Memasuki bulan Januari dan Februari, nuansa perayaan Imlek dan Cap Go Meh selalu menghiasi berbagai sudut kota. Di balik kemeriahan lampion dan barongsai, ada satu tradisi unik yang kerap menjadi sorotan, yaitu Tatung. Apa sebenarnya Tatung ini? Mengapa kehadirannya begitu memikat dalam perayaan Cap Go Meh?

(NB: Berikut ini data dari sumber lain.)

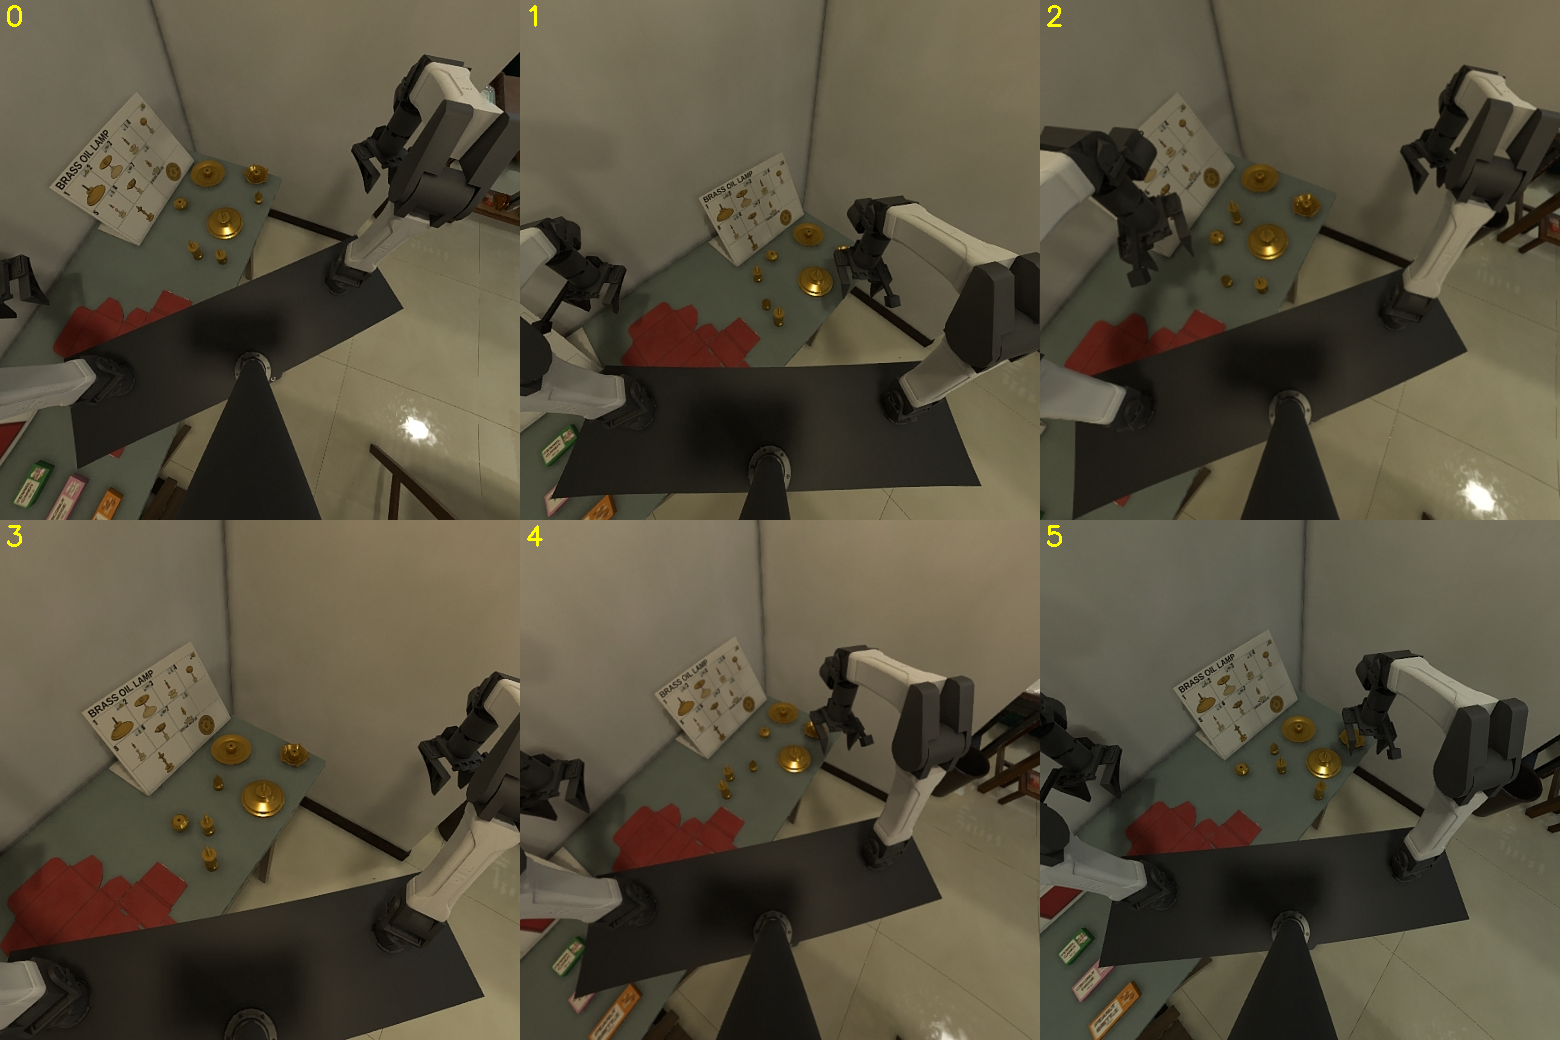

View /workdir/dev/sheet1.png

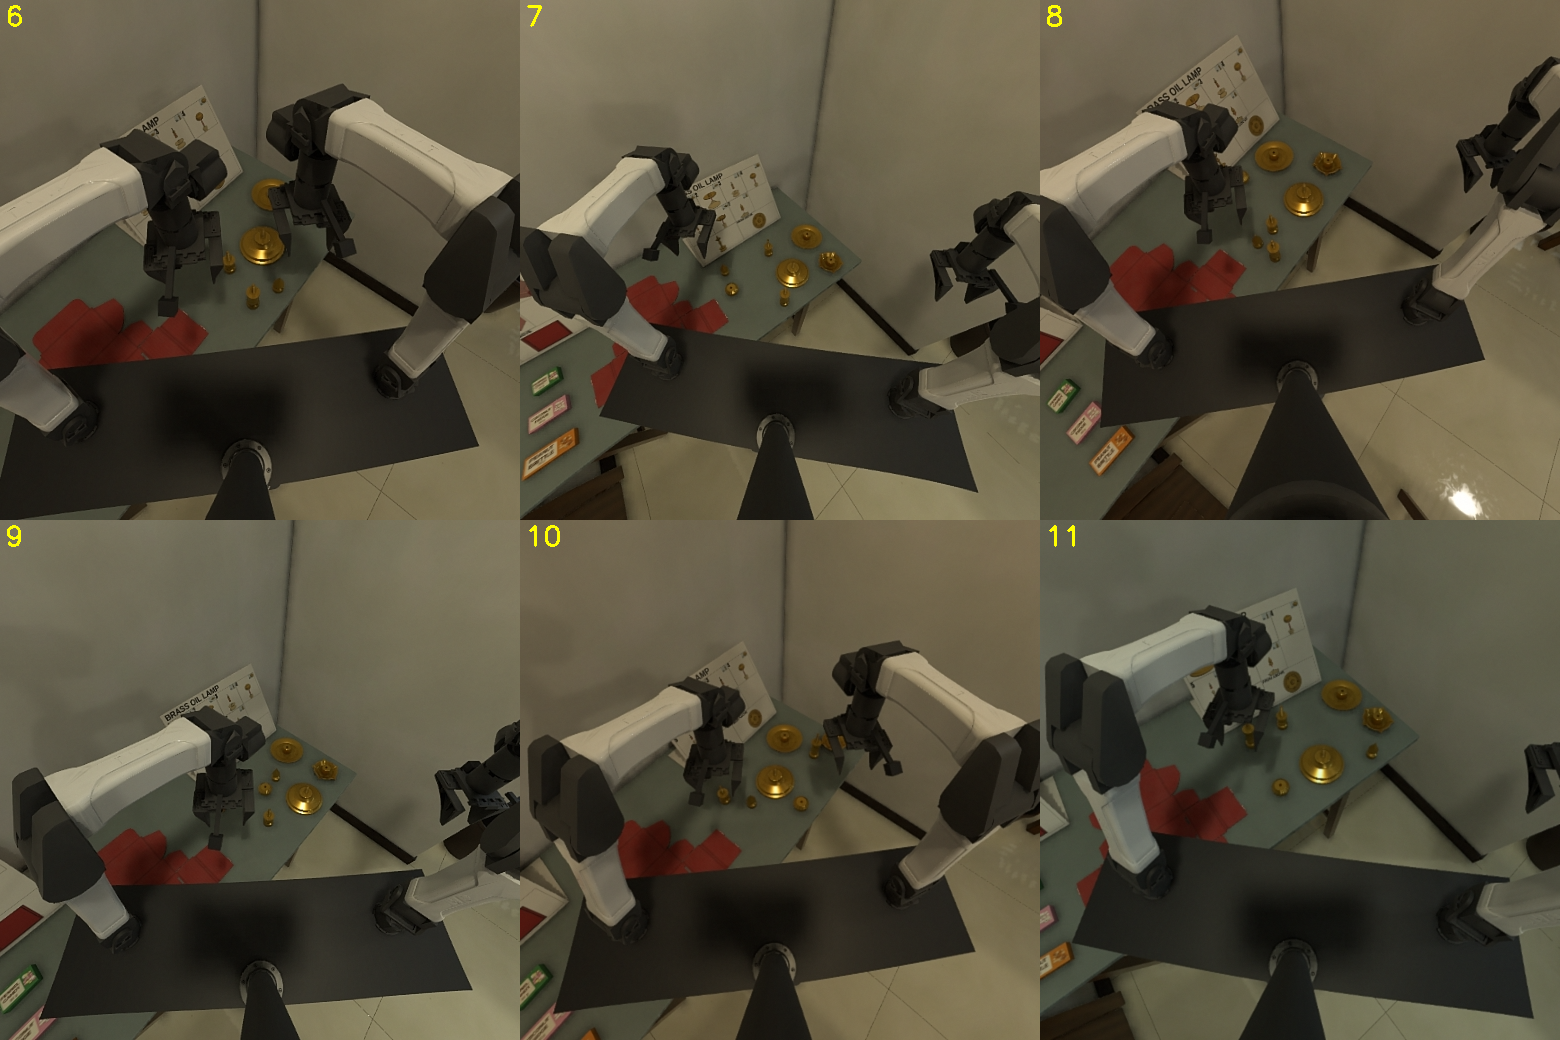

Tatung, dalam bahasa Hakka, secara sederhana dapat diartikan sebagai seseorang yang dirasuki roh dewa atau leluhur. Lebih dari sekadar pertunjukan, Tatung adalah jembatan spiritual, di mana tubuh manusia menjadi perantara komunikasi antara alam manusia dan alam gaib. Tubuh mereka digunakan sebagai medium bagi roh dewa atau leluhur untuk hadir di tengah-tengah masyarakat. Proses ini bukanlah sekadar kesurupan biasa, melainkan sebuah ritual sakral yang melibatkan serangkaian persiapan dan praktik khusus.
Ritual Tatung diawali dengan pemanggilan roh dewa melalui mantra dan mudra khusus di altar. Roh yang terpanggil kemudian memasuki raga orang yang telah dipilih dan dipersiapkan secara khusus. Meskipun tradisi ini semakin langka di Tiongkok, tempat asalnya, namun di Indonesia, khususnya di Kalimantan Barat dan Bangka Belitung, tradisi ini masih lestari dan menjadi bagian tak terpisahkan dari perayaan Cap Go Meh.
Also Read
Kemeriahan pawai Cap Go Meh, yang seringkali dimeriahkan dengan naga, barongsai, kendaraan hias, lampion, dan pesta kembang api, akan terasa kurang tanpa kehadiran Tatung. Mereka hadir sebagai representasi kekuatan spiritual yang berinteraksi dengan dunia manusia. Di Ketapang, Kalimantan Barat, misalnya, pawai Tatung mampu menarik perhatian ribuan orang yang memadati jalanan. Kehadiran mereka bukan sekadar hiburan visual, tetapi juga membawa makna mendalam bagi masyarakat setempat.
Sejarah mencatat bahwa di Singkawang, tradisi Tatung pada perayaan Cap Go Meh dikaitkan dengan peringatan terbunuhnya Nek Miakng, seorang panglima Dayak yang berhasil menaklukkan tentara Republik Lan Fong Cina. Peristiwa ini kemudian diabadikan dalam ritual Tatung, menjadi pengingat akan keberanian dan perjuangan masa lalu.
Di luar perayaan Cap Go Meh, ritual Tatung juga dapat dilakukan di kelenteng sesuai dengan kebutuhan masyarakat. Masyarakat Tionghoa seringkali mendatangi Tatung untuk mencari jawaban atas berbagai persoalan hidup. Mereka mencari petunjuk tentang kesehatan, hari baik untuk pernikahan, nasihat untuk bisnis, atau masalah kehidupan lainnya. Tatung, dengan perantara roh dewa, diharapkan dapat memberikan solusi dan arahan yang bijak.
Persiapan menjadi Tatung tidaklah mudah. Mereka harus menjalani puasa vegetarian sehari sebelum ritual, sebagai bentuk penyucian diri. Ritual sembahyang dengan dupa atau hio juga dilakukan untuk menghormati dewa dan memohon kelancaran ritual. Mantra khusus, yang hanya diketahui oleh Tatung, kemudian dibacakan untuk memanggil roh dewa.
Setelah melalui proses tersebut, Tatung akan mengalami batuk-batuk atau bahkan muntah, menandakan bahwa roh dewa telah memasuki raganya. Dalam kondisi ini, secara tidak sadar, Tatung akan membantu orang-orang yang membutuhkan. Kehadiran mereka, dengan segala misterinya, menjadi bagian tak terpisahkan dari tradisi dan budaya yang memperkaya perayaan Cap Go Meh.
Lebih dari sekadar tontonan, Tatung adalah manifestasi dari kepercayaan, tradisi, dan kekayaan budaya yang patut kita lestarikan. Ia adalah pengingat akan koneksi kita dengan alam spiritual dan pentingnya menjaga harmoni antara dunia manusia dan dunia gaib. Di balik aksi yang mungkin terlihat mistis, ada pesan mendalam tentang keyakinan, harapan, dan kebersamaan.